Интересно, отказал ли он идеалам своим перед смертью?
Я мог сам столкнуться с тем, о чём Хичкимсэ поведал Рершеру. Реалии нашего мира страшны, и чем больше узнаёшь о нём, тем скорее желание покинуть собственные стены угасает. Война, что идёт более трёх тысяч лет, на слуху у каждого жителя Империи, и всё же лишь побывавший на ней передаст те ужасы, которыми полна дуга. И раз так, то какой ужас перенёс Рершер, от рассказа которого у меня от шеи до ногтей потемнела кожа? Ведь ему о Фронтовой дуге поведал солдат, занесённый к нам войной Империй.
И мне не забыть его слова.
Небеса в мирах дуги затянуты дымом. Из тьмы его выбиваются лишь сотни и тысячи бомбардировщиков, к вою которых солдаты привыкают спустя пару суток, сумев пережить их. Бойня, что может закончиться менее чем за один оборот, растягивается порой на сотни лет. На планетах не остаётся жизни. Только грохот техники и взрывов, да крики, крики, крики.
Хичкимсэ бывал на трёх планетах. Три забитых телами пустоши. Потоки смертников прибывали туда одни за другими на бесконечных крейсерах. Десятки и сотни лет. Представить не могу, сколько трупов скапливалось там. По словам его, в некоторых мирах мертвецы под толщей своей скрывали землю. Их тёмно-красные тела сплетались грязной склизкой горой, что расползалась до горизонта. И полчища солдат вязли среди гнили. В вони. Какой же запах там должен быть? Не готовых порой выворачивает от смрада одного лишь трупа, но что чувствует тот, кто попадает на дугу?
Хоть мне по силам понять мысли солдата, но волю его — никогда. Выжить там, где правит смерть — возможно ли? Под воем выстрелов рубить, крошить и разрывать попавших под удар, не видя лиц их за маской шлемов. Не видя ничего вокруг, во тьме сгорающего мира. За взрывами, что рвут поля сражений, не слышны крики и приказы. Вслепую сжав пикшет, остаётся им лишь рваться, биться, убивать.
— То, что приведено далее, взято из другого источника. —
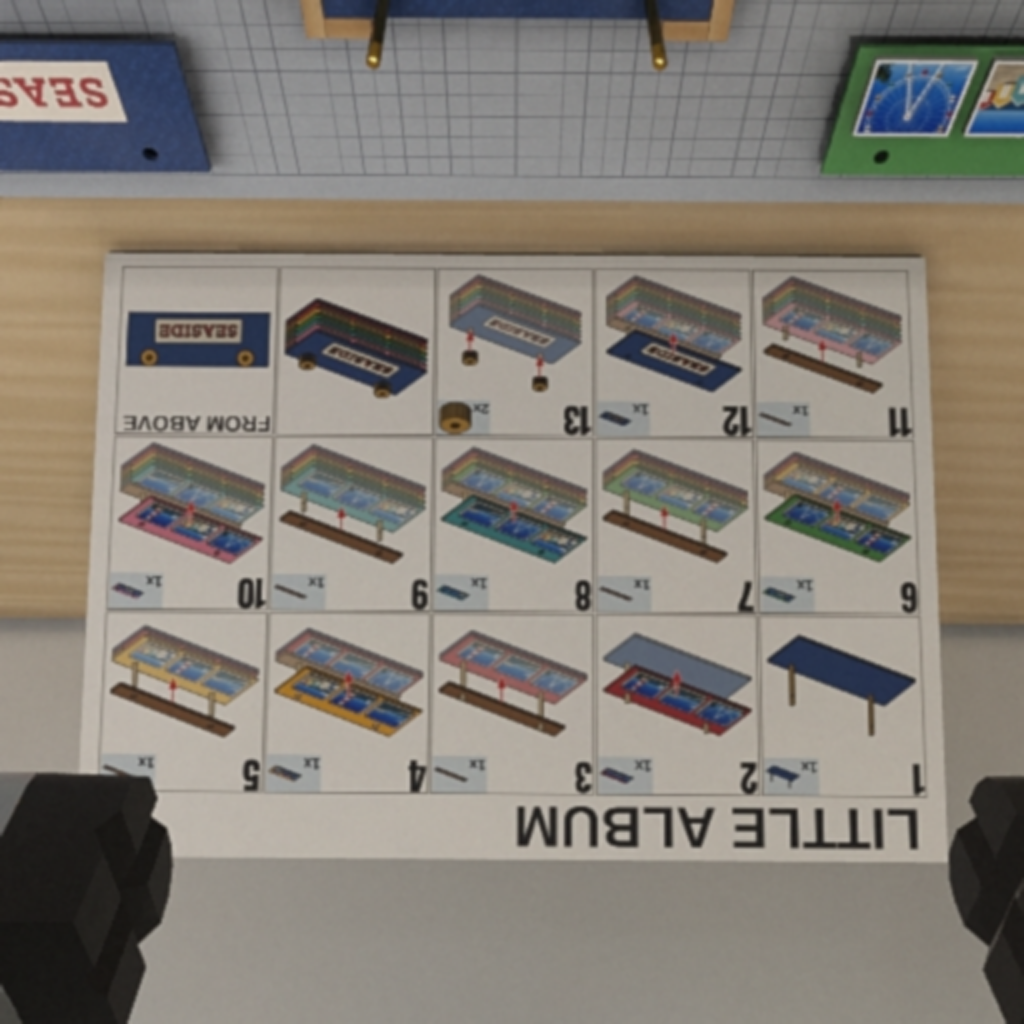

Единожды я видел установку, подобные которой ходят по планетам дуги — громадное чудовище. С десяток орудий высились на квадратном корпусе. Столкнулся я с этим уже после тех далёких событий, после того, как узнал об ужасах фронта. И увидев самоходную установку ту, представил лишь хруст, с которым лопались рухнувшие под ноги ей тела.
О Рершер, глупец! Ты узнал об этом раньше, больше меня, так почему продолжил бежать в подобный мир? Это не твой долг, не твоя задача, так почему?
Теперь мне кажется, что в Империи есть место лишь тем, кто живёт ради других. Одни служат, иные приказывают. Кто-то спасает, а кому-то суждено убивать. Для прочих выход — лишь смерть.
И при том я верю, желаю верить, что ошибаюсь. Безумие Фронтовой дуги охватило две галактики, но не все миры. Те двое могут быть где-то, где угодно. Они глупы, оба, так что не отличишь. Логику солдата понять можно, а с таким как Рершер этого не выйдет. В день ссоры Звеифель он явился ко мне и, узнав, что меня преследовала Гвардия, поведал мне о рассказе Хичкимсэ.
Не мне было должно решать их спор. Не тому я обучен. Но отчаяние, если не страх, толкнули его в тот день на безумство. Возможно, мне стоило остановить Рершера. Стоило не вмешиваться, не давать данные! И всё же сделанного не изменить. Я был втянут в его планы с самого появления Хичкимсэ и до тех самых пор, пока Рершер с Звеифель не добрались до защитных костюмов.
Есть ли в том моя вина или заслуга? Свой долг я исполнял, и всё же подверг тех двоих опасности. Мне по силам было помочь лишь ранам тела, но не им. Даже ссора их угасла не по чьей-то милости, но по воле нашего мира. Кажется, они оба боялись тогда, но что может пересилить страх, если не больший страх? И чего стоит бояться больше, если не самой стихии, решившей уничтожить всё вокруг?
То был один из страшнейших дней в памяти моей — второе землетрясение с тех пор, как мы столкнулись с Хичкимсэ.
Холодный свет бил из-за спины. Вялые ноги переплетались одна за другой, неся Рершера через поток туш. Среди них он невольно высматривал одну фигуру: высокую, бледную, вероятно, ещё облачённую в её любимый багряный наряд. Но цветом волос её отливали лишь серо-песчаные скалы, висевшие между домов.
Рершер глазами цеплялся за всё вокруг: город, камни, мосты и транспорт, люди и семиолоиды. И всё же, мысли его держались за разговор с доктором. Тот пусть и невольно, но сбавил волнение. И также, не по воле своей, дал Рершеру совет.